John Brenkus with DeMarcus Ware of the Denver Broncos.

October 23, 2014
Features

Driving Them with Sports Science

For SportsCenter viewers, the data-focused shorts of Sport Science are as seductive as a perfect spiral.

Daniel Frankel

Mid-August is a kind of calm before the storm for ESPN.

The true heat of Major League Baseball’s pennant races is still a few weeks away. The incendiary sports media phenomenon that is pro and college football is still mired in the dog days of pre-season camp.

So, when a 13-year-old girl with a 70-mile-per-hour fastball suddenly turned the Little League World Series — traditionally a lightly viewed niche audience gambit for ESPN — into a ratings smash, the so-called “World Wide Leader” in sports broadcasting had to respond. Quickly.

Enter John Brenkus, the mastermind behind the ESPN Sport Science shorts that have become a staple of the Disney-owned network’s flagship daily news program, SportsCenter.

Just a couple of days after Mo’ne Davis exploded into a media supernova that would eventually land her on the cover of Sports Illustrated, Sport Science had a nifty little segment on her, fastidiously breaking down her Major League–level pitching mechanics.

Brenkus’s BASE Productions in Burbank, California, has produced close to 1,000 Sport Science segments. Showcasing Davis’s awesome throwing mechanics — which was probably the perfect supplementary way for ESPN to respond to an audience that wanted to know who this girl was and how she threw so hard — came pretty naturally.

“It used to take weeks to get a segment on the air,” says Brenkus, who is also the on-air face of the Sport Science franchise. “Now we can turn things around in a couple of days.”

In a culture captivated over the past few years by data, Brenkus and BASE have become adept at capturing it in informative, bite-sized nuggets.

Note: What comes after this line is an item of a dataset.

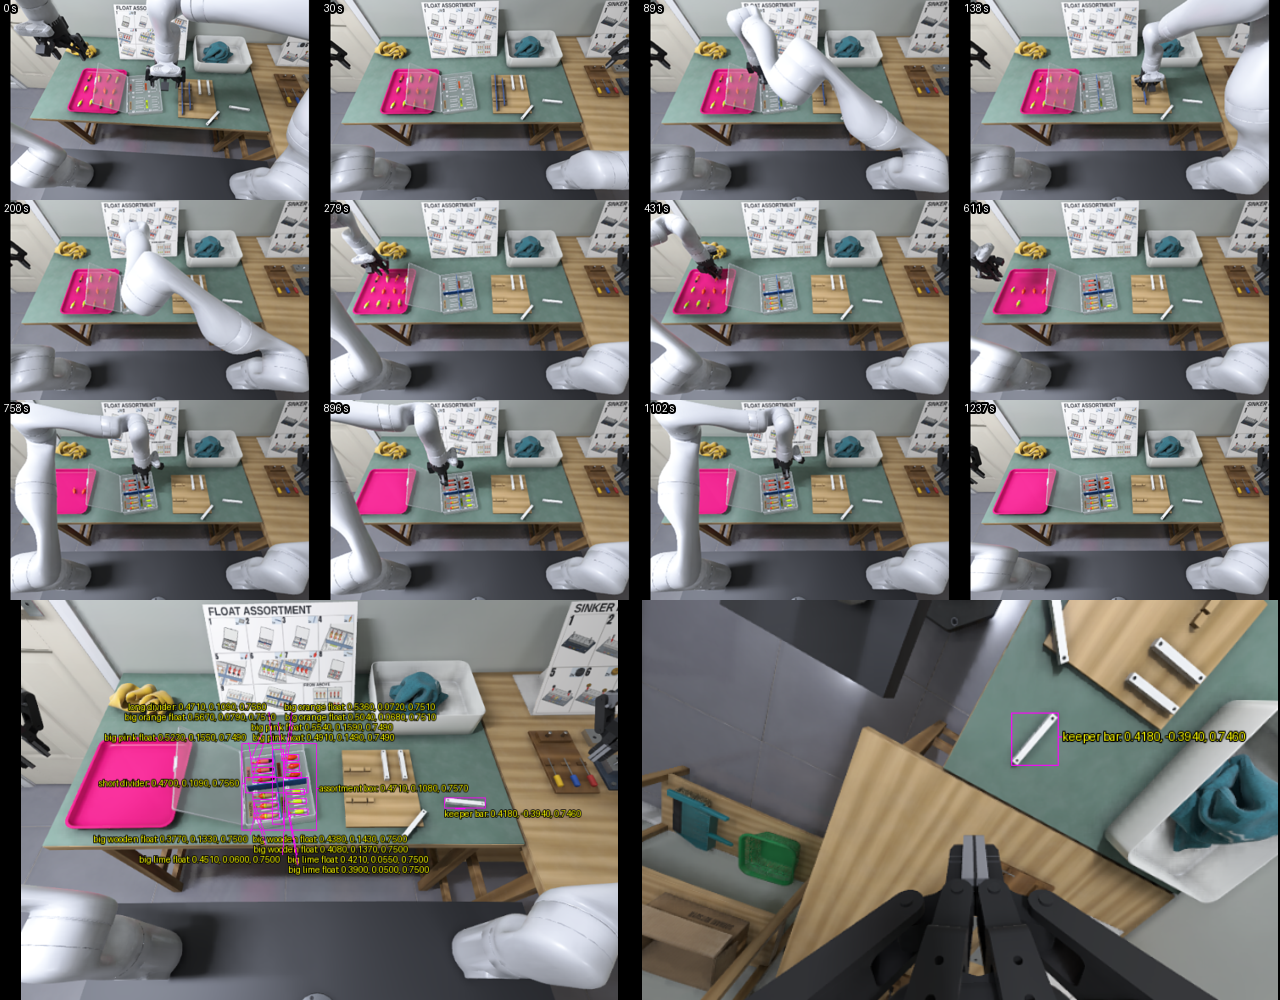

BASE started out 20 years ago as a small production company serving Washington, D.C. pro sports teams. But Brenkus and his colleagues cut their teeth amid the basic-cable original programming explosion. Shows like National Geographic’s Fight Science — in which BASE would lab-test various martial arts weapons and techniques — led to the finely tuned machine that Sport Science has become.

BASE flexibly employs a production staff of 30 to 100, many of them experts in the various kinetic movements of sports. “We’ve developed fantastic relationships in both the athletic and scientific communities,” Brenkus says. “We have a very well-versed staff.”

The Sports Science enterprise also has credibility in the sports world, specifically the NFL draft. The company’s Burbank lab has developed a reputation for predicting how high players like Jacksonville Jaguars quarterback Blake Bortles will go in the NFL’s wildly popular player selection process. Now, pretty much every agent for a prospective high-priced NFL rookie has BASE on speed dial.

“Four out of the last five players who scored highest on our metrics won [NFL] Rookie of the Year,” Brenkus notes.